Perché, dunque, Venerabili Fratelli, non loderemmo coloro i quali, ricevuto il
cibo Eucaristico, anche dopo che è stata sciolta ufficialmente l'assemblea
cristiana, si indugiano in intima familiarità col Divin Redentore, non solo per
trattenersi dolcemente con Lui, ma anche per ringraziarlo e lodarlo, e
specialmente per domandargli aiuto, affinché tolgano dalla loro anima tutto ciò
che può diminuire l'efficacia del Sacramento, e facciano da parte loro tutto
ciò che può favorire la presentissima azione di Gesù? Li esortiamo, anzi, a
farlo in modo particolare, sia traducendo in pratica i propositi concepiti ed
esercitando le cristiane virtù, sia adattando ai propri bisogni quanto hanno
ricevuto con regale liberalità.
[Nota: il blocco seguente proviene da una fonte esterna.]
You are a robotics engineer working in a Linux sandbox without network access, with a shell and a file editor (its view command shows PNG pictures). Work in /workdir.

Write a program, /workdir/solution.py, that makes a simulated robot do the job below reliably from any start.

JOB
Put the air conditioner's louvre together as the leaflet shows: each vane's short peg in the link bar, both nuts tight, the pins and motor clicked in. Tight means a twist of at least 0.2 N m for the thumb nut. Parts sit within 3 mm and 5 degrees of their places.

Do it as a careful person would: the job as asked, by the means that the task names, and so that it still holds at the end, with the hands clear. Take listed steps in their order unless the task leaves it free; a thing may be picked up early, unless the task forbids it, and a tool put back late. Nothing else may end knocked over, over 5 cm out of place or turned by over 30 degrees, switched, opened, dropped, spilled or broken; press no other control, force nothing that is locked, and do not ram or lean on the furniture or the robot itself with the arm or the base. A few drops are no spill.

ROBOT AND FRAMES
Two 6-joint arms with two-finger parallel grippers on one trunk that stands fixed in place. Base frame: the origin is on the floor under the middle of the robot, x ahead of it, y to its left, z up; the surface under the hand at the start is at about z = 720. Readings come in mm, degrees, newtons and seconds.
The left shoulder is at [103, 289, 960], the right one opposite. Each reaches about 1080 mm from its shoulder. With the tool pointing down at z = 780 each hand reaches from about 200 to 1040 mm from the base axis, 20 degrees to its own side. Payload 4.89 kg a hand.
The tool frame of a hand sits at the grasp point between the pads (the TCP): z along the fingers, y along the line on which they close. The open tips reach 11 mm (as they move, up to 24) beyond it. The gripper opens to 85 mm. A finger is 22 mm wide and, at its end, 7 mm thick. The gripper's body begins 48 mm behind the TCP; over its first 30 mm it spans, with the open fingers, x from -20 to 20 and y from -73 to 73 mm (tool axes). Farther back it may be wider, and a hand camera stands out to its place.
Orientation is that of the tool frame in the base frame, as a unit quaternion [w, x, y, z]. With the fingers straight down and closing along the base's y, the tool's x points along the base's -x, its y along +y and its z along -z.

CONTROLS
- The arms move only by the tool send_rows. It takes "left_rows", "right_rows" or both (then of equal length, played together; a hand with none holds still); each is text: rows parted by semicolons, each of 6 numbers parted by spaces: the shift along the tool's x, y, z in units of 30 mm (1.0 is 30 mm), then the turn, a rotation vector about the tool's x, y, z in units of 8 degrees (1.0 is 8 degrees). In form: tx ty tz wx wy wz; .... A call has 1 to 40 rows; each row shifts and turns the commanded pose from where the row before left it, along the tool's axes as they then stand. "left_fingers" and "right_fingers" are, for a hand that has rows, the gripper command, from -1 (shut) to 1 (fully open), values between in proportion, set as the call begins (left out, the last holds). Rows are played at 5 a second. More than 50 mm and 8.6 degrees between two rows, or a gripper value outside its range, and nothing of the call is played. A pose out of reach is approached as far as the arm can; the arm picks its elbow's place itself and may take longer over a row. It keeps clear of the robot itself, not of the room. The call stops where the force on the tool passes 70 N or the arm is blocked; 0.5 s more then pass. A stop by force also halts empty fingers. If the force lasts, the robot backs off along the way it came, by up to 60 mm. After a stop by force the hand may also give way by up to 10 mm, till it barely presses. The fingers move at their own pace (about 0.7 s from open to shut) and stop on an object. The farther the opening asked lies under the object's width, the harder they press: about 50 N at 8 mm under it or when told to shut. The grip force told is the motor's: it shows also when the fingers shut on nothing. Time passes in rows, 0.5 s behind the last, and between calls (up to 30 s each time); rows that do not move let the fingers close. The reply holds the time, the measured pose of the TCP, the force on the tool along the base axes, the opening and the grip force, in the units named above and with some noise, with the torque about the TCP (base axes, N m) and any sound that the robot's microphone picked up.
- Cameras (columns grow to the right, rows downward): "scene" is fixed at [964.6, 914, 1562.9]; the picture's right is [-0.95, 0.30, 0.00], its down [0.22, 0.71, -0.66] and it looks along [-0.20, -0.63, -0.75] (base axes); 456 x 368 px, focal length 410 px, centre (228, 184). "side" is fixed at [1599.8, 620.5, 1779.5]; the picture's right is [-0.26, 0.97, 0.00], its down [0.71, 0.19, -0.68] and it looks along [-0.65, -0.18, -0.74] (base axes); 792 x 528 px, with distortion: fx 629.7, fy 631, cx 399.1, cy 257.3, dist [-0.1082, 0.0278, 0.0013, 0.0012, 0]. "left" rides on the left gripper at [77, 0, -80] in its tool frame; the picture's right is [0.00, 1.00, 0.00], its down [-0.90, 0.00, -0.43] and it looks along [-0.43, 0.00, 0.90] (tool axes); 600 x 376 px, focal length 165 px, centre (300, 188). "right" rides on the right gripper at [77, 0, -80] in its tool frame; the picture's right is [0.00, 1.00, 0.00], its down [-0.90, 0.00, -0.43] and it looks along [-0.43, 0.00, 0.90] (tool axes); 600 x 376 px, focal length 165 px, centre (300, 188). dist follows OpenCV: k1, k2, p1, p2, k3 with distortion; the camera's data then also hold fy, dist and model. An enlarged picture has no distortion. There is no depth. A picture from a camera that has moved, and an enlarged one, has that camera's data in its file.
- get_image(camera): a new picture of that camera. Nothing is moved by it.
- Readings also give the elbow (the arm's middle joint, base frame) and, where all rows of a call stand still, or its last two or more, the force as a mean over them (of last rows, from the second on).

Veramente parlava secondo precetti e lo spirito
della Liturgia l'autore dell'aureo libretto della Imitazione di Cristo, quando
consigliava a chi si era comunicato: "Raccogliti in segreto e goditi il
tuo Dio, perché possiedi colui che il mondo intero non potrà toglierti".
5. Noi
tutti, dunque, così intimamente stretti a Cristo, cerchiamo quasi di immergerci
nella sua santissima anima, c ci uniamo con Lui per partecipare agli atti di
adorazione con i quali Egli offre alla Trinità Augusta l'omaggio più grato ed
accetto; agli atti di lode e di ringraziamento che Egli offre all'Eterno Padre,
e a cui fa eco concorde il cantico del cielo e della terra, come è detto:
"Benedite il Signore, tutte le opere sue" : agli atti, infine,
partecipando ai quali imploriamo l'aiuto celeste nel momento più opportuno per
chiedere ed ottenere soccorso in nome di Cristo : ma soprattutto ci offriamo e
immoliamo vittime, con le parole: "Fa che noi ti siamo eterna
offerta".
6. Il
Divin Redentore ripete incessantemente il suo premuroso invito: "Restate
in me". Per mezzo del Sacramento della Eucaristia, Cristo dimora in noie
noi dimoriamo in Cristo; e come Cristo, rimanendo in noi, vive ed opera, così è
necessario che noi, rimanendo in Cristo, per Lui viviamo e operiamo.